…Does that mean they’re just myths?
I’ve heard this type of question a lot, and my perception that modern science had proven once and for all that those Bible creation stories were “just myths” was one of the things that prevented me from taking Christianity seriously when I was an atheist. Recently I got a good email from a reader on this subject. She writes (I’m paraphrasing for brevity):
I am a Catholic homeschooling mom who has been reading your blog for a while. One thing I have been wondering is this: how did you come to terms with the argument that Christianity is merely an anthropological construct? So many of the Old Testament stories seem to have parallels in ancient mythology. My kids are now asking these questions as we cover ancient history in our schooling.
This is an important question, so I promptly answered it with: “Phhhft dhurr goo-goo.” (I’d had another long night with the baby and seemed to have misplaced my brain that day.) Thinking that that might not be an entirely satisfying answer, I did what I often do when I’m not able to articulate an answer to a question as I’d like: I emailed regular commentor Steve G. As usual, he had a great answer. He writes:
First of all, read the post Adam, Noah, and Science by Jimmy Aiken. He does a far better job of handling the historicity issue better than I ever could, but I am not so sure that really addresses her question. It gives some context that is needed for further discussion though. Reading the comments to this post might also be helpful.
To answer the question more broadly, however, let’s start with discussing mythology in general. I think it’s important to keep in mind the context of what mythology really is. Ancient mythology is not the equivalent of modern day fantasy. Mythology was not simply a set of fantastic stories meant to entertain. They were vehicles by which societies passed on the truths they believed. They were stories that explained how the world worked and why it was the way it was. Most, if not all, ancient societies had these mythic explanations for the basic understanding they had of why we existed, how the world came into being, etc.
The ancient Hebrews were not different in that regard, and I think we have to read parts of Genesis (especially the early parts) with that in mind. These chapters were events that occurred before Abraham and in many regards are the mytho poetic telling of the Hebrews regarding the creation of the universe, man, and why the world was in the state it was (the fall).
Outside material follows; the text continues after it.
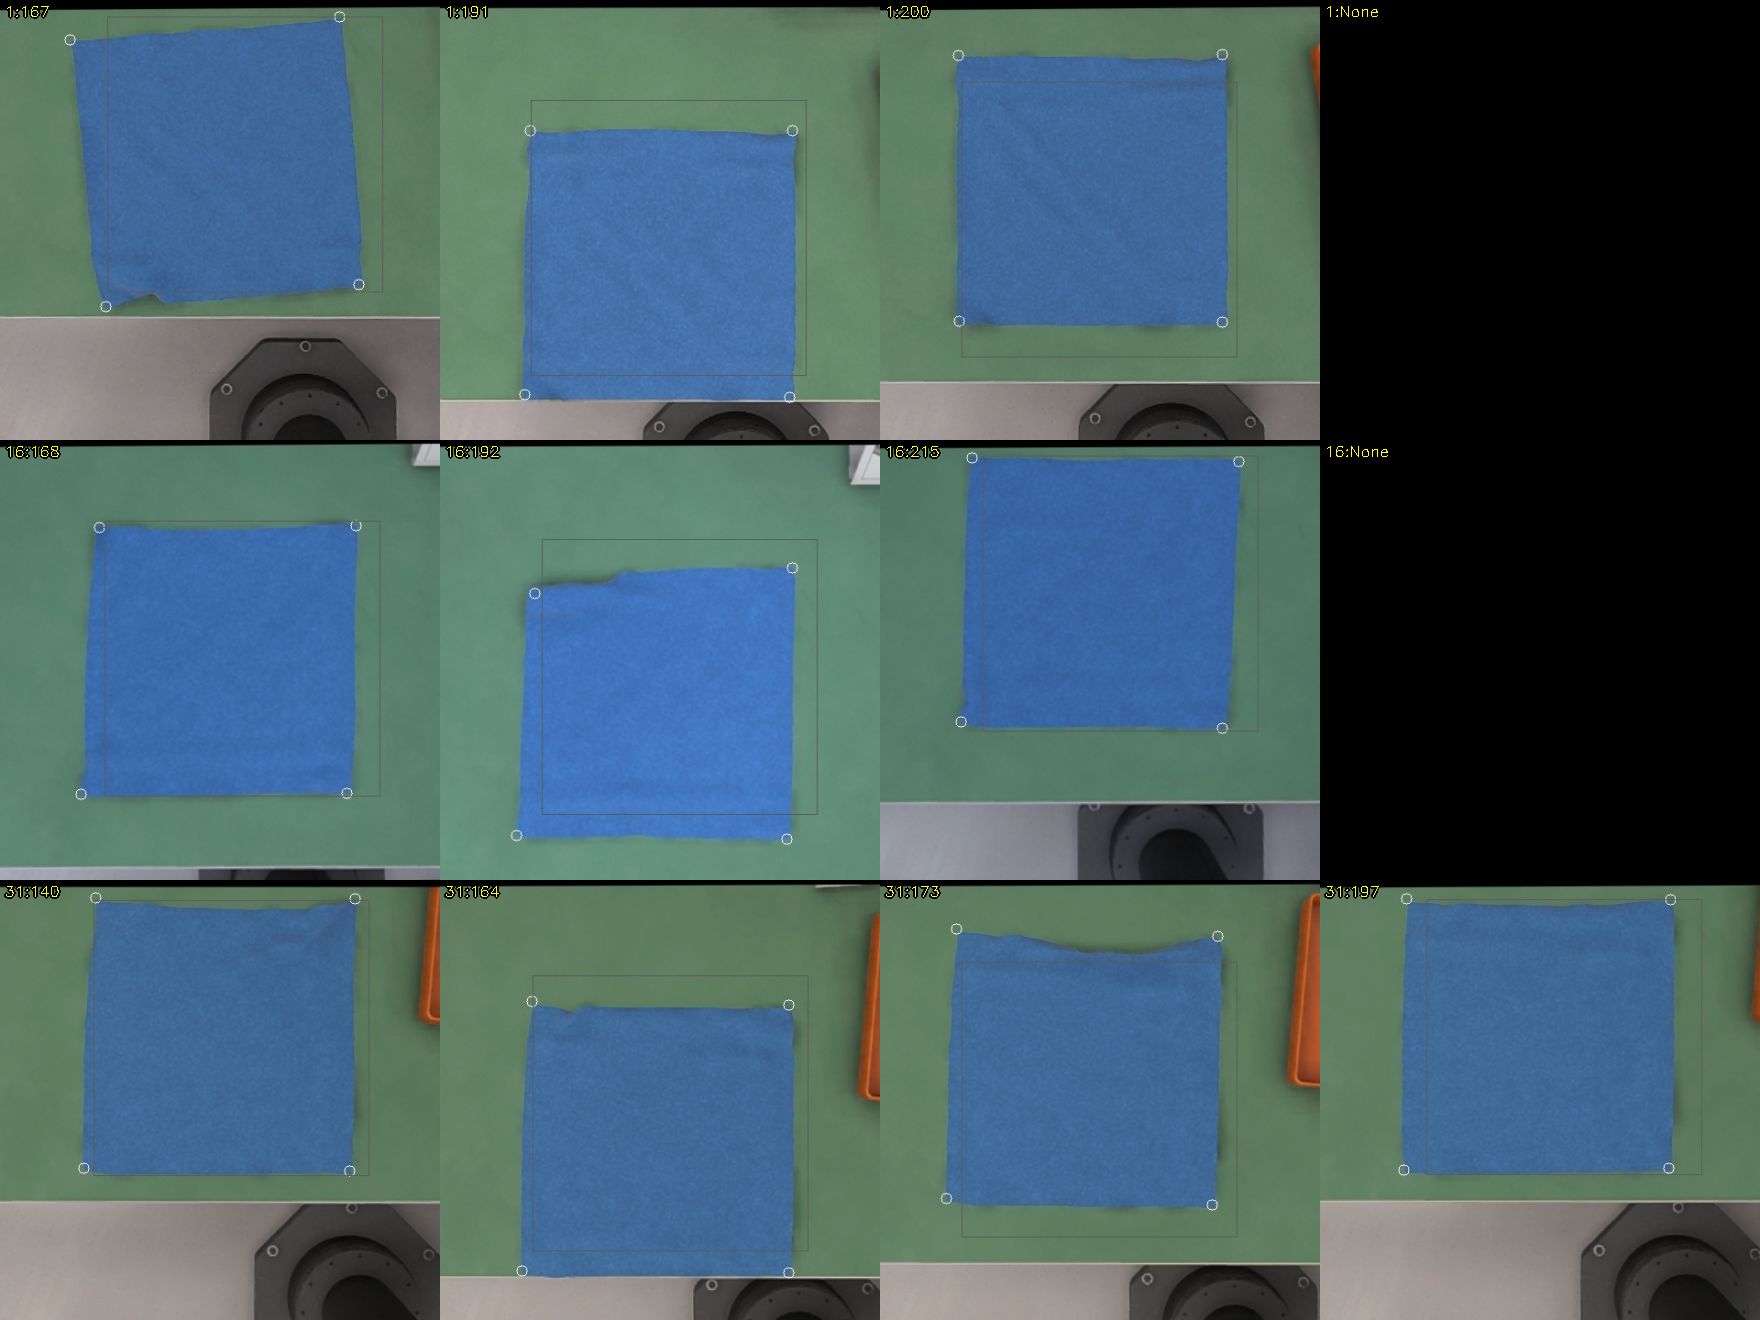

It shouldn’t surprise us in the least that the mythic telling of different cultures have commonalities. If God truly created us and we have a common humanity, many of the truths we discover should be common as well.
Think of it like this:
Let’s say the Catholic faith is advanced Calculus in terms of mathematics. Part of the base mathematics that are used are very simple operations. Adding, subtracting, multiplication.
Now, if we encounter another society that has a much more primitive understanding of mathematics, maybe pre-algebra level…should it surprise us when we look at that basics, that they too use adding, subtracting, etc? Should that fact give us any concern that perhaps our math is wrong because of the commonality?
I don’t think so. I think we should rather expect such things if man is man, and if man is made in God’s image. ALL men, even those who haven’t had access to the gospel would be able to get at least some of the fundamental human truths correct and those truths would be part of what we hold true. Just as any society could get the basics of mathematics even if they haven’t gotten to the point of doing advanced calculus.
So, if man is fallen, we’d expect to see stories in one form or another of the fall of humanity, and the ‘breaking’ of original creation. And in fact that’s what we do see.
If there was a HUUUUGE flood in the known world of the writers (the Ancient Near East) in which only a few survived, we should expect to see that story common to the cultures of that area.
Let’s keep in mind here also as we talk about mythology, that mythology doesn’t necessarily imply untruth. If we say that the story of Adam and Eve is told in mythic language, that doesn’t mean it isn’t true. It may mean it isn’t literal in every detail, but the essential truths being conveyed to the hearer/reader are meant to be taken seriously.
That the universe was created by God (does six days or six million years really matter?). That man was created by God in His image. That man by his free choice broke his relationship with God and wounded himself and creation. These are the essential truths we are being taught. They are, or should be, discernible to all who read these books.
All of the context I’ve laid out here doesn’t to me make this any less the inerrant word of God, it’s just that we need to understand these books in their proper context. Again, I think Jimmy’s article hopefully does an excellent job of handling that. It may be that the Hebrews, as the chosen instrument of God, shared some common mythology, that was ALSO informed by their special relationship with God. I just don’t see the two as mutually exclusive. I definitely don’t think we should be troubled to find the common elements that are referred to.
Thanks to my reader for the good question, and to Steve G. for taking the time to compose an answer.